Residence of the Lt. Governor of Delhi

 Lok Niwas formerly Raj Niwas is the official residence of the Lieutenant Governor of Delhi, who serves as the head of state for Delhi and the Government of the National Capital Territory of Delhi. It is located on Raj Niwas Marg in Civil Lines, Delhi. The incumbent lieutenant governor of Delhi is Taranjit Singh Sandhu, who has held office since 11 March 2026.

In 1911, when Delhi was proclaimed the new imperial capital of the British Raj, Raj Niwas was the residence of Chief Commissioner of Delhi.

== History ==
The area in which Raj Niwas stands has played an instrumental role in the administrative history of Delhi for over 175 years. Located just north of the 17th-century Mughal city of Shahjahanabad, it adjoins the Mughal garden known as Qudsia Bagh. After the British East India Company established their administrative control over Delhi in 1803, several palatial British mansions were gradually built in the locality.

In 1831, Ludlow Castle became the residence of the highest-ranking British official in Delhi, the Resident or Political Agent of the Governor-General of India to the Mughal court. After the 1857 Indian Rebellion was suppressed, it served as the residence of the Chief Commissioner of Delhi, appointed by the Viceroy of India.

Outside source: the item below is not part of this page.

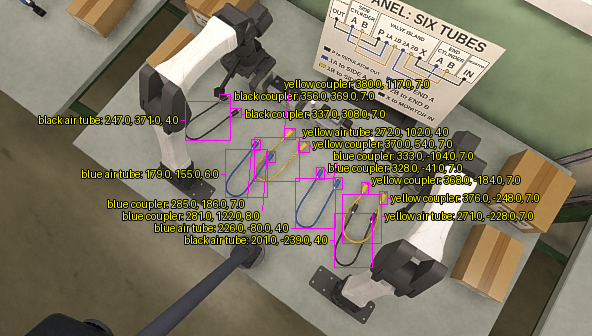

In the decades after the Revolt of 1857, the Chief Commissioner of Delhi moved from Ludlow Castle to a smaller bungalow, now known as Raj Niwas. As more bungalows were constructed in the area, Civil Lines was developed. The road became known as Ludlow Castle Road, with Ludlow Castle itself being occupied in the late 19th century by the Delhi Club and later by a school.